Por que permanecer na luta?

 

Porque fico incomodada quando olho para comerciais de internet móvel chamando crianças para permanecer conectadas a aparelhos o tempo todo, quando penso que deveriam estar conectadas à família, à terra, à rua, às praças, aos bichos e aos amigos.

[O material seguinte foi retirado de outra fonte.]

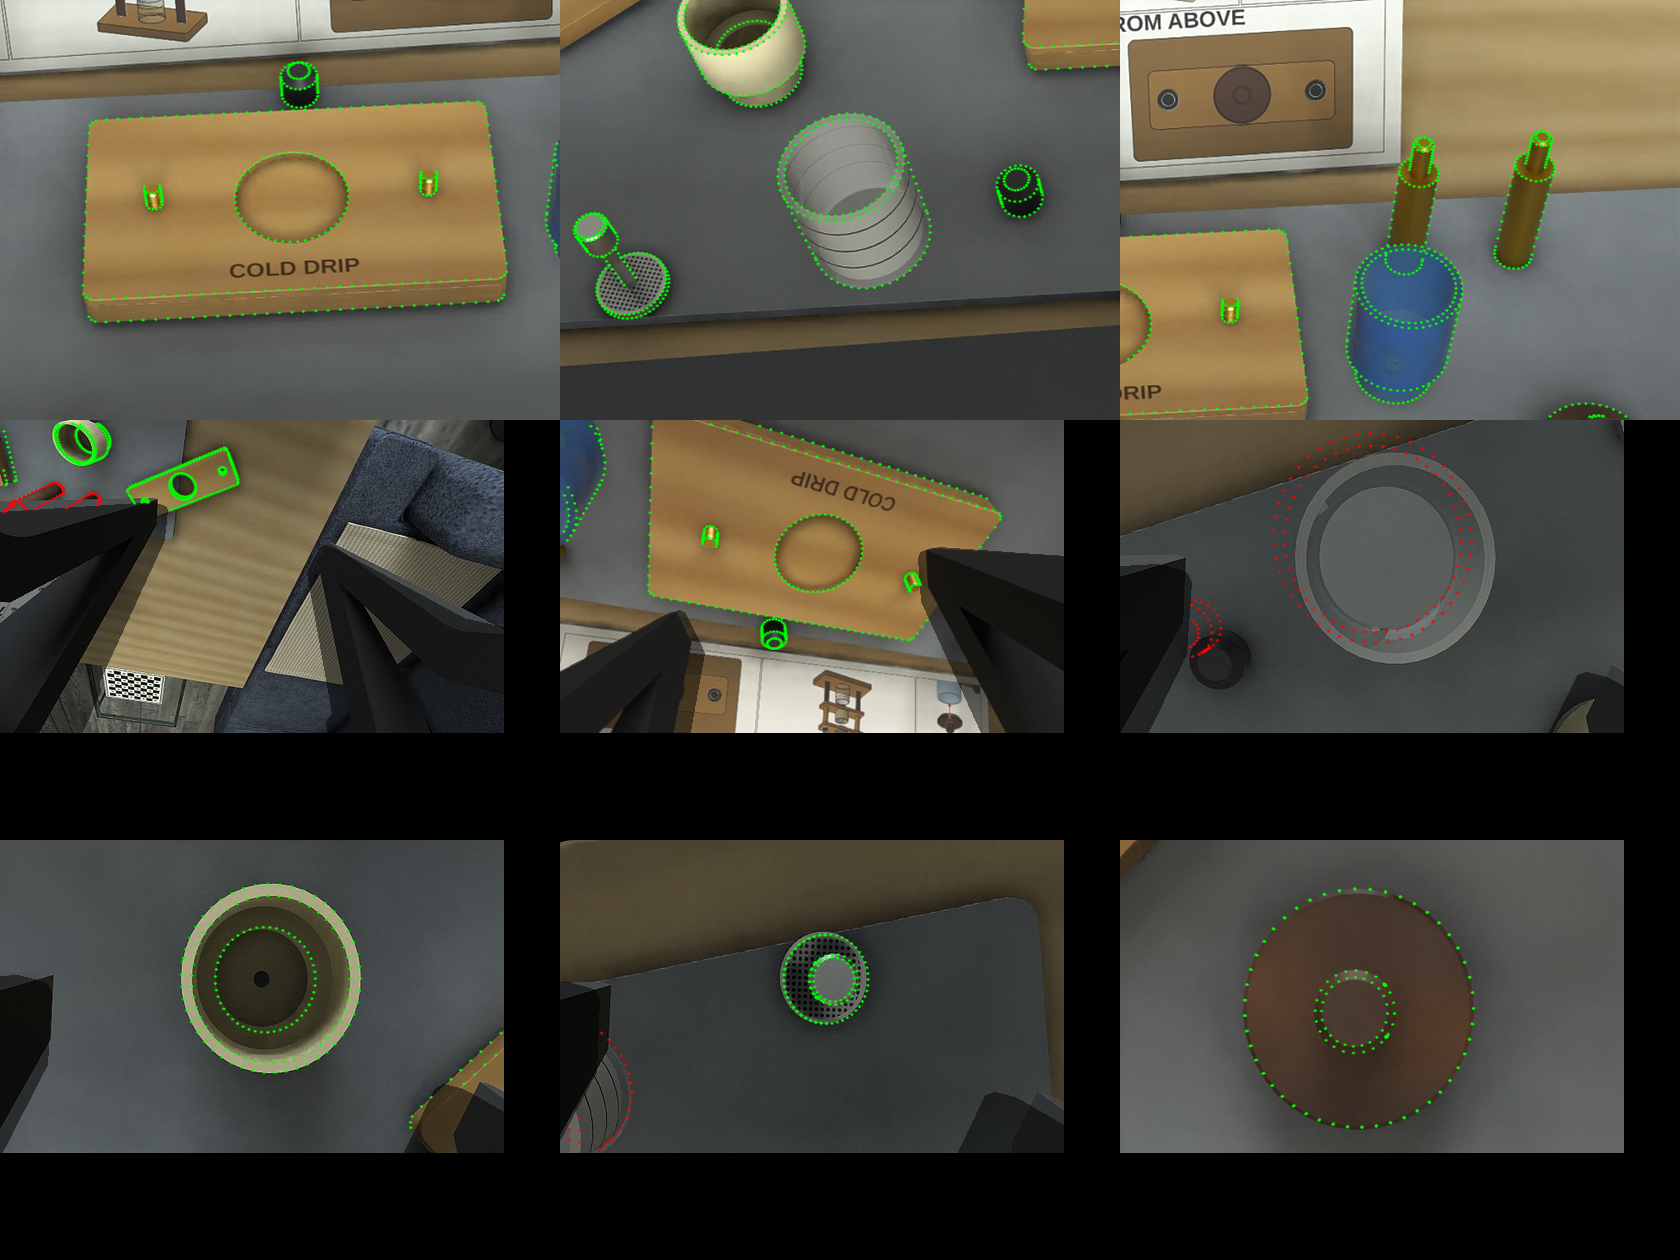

Conectadas ao cheirinho daquela comida feita por alguém especial, ao canto mágico dos passarinhos, à sensação de colocar o dedo na massa crua de bolo e ao sabor da comida preferida sendo apreciado com calma.

Porque fico assustada quando vejo pesquisas que apontam que o sedentarismo e a obesidade têm aumentado no Brasil e no mundo.

Porque não consigo entender pessoas que se vangloriam de ter consumido porcarias quando crianças e que dão para os seus filhos alegando que se elas não morreram, então não tem problema dar para eles.

Porque fico, sim, com o coração na mão quando vejo uma criança de menos de três anos consumindo, sozinha, um sorvete enorme do fast food mais famoso do mundo.

Porque sei que tem mãe que sabe, mas tem mãe que nem sonha que aquele leite em pó tão lotado de vitaminas e minerais não é tão maravilhoso assim e isso vale para todos os recheados e lanchinhos com desenhos estampados (ou não).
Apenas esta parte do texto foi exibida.